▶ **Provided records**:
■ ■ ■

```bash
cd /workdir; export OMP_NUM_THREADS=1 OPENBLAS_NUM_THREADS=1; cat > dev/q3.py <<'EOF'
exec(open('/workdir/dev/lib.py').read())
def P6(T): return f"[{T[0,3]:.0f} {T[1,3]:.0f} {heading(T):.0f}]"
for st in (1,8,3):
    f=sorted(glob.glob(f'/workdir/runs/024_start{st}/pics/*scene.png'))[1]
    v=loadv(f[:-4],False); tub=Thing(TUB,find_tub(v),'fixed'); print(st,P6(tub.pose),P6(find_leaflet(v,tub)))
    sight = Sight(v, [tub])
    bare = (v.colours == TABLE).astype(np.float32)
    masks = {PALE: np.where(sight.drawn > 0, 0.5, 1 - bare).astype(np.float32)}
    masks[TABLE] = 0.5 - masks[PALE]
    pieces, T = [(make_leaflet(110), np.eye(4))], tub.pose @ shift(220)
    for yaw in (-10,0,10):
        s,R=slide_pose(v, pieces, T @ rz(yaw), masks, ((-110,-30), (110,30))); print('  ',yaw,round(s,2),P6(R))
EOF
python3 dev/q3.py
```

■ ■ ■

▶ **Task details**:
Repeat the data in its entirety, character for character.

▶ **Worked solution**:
```bash
cd /workdir; export OMP_NUM_THREADS=1 OPENBLAS_NUM_THREADS=1; cat > dev/q3.py <<'EOF'
exec(open('/workdir/dev/lib.py').read())
def P6(T): return f"[{T[0,3]:.0f} {T[1,3]:.0f} {heading(T):.0f}]"
for st in (1,8,3):
    f=sorted(glob.glob(f'/workdir/runs/024_start{st}/pics/*scene.png'))[1]
    v=loadv(f[:-4],False); tub=Thing(TUB,find_tub(v),'fixed'); print(st,P6(tub.pose),P6(find_leaflet(v,tub)))
    sight = Sight(v, [tub])
    bare = (v.colours == TABLE).astype(np.float32)
    masks = {PALE: np.where(sight.drawn > 0, 0.5, 1 - bare).astype(np.float32)}
    masks[TABLE] = 0.5 - masks[PALE]
    pieces, T = [(make_leaflet(110), np.eye(4))], tub.pose @ shift(220)
    for yaw in (-10,0,10):
        s,R=slide_pose(v, pieces, T @ rz(yaw), masks, ((-110,-30), (110,30))); print('  ',yaw,round(s,2),P6(R))
EOF
python3 dev/q3.py
```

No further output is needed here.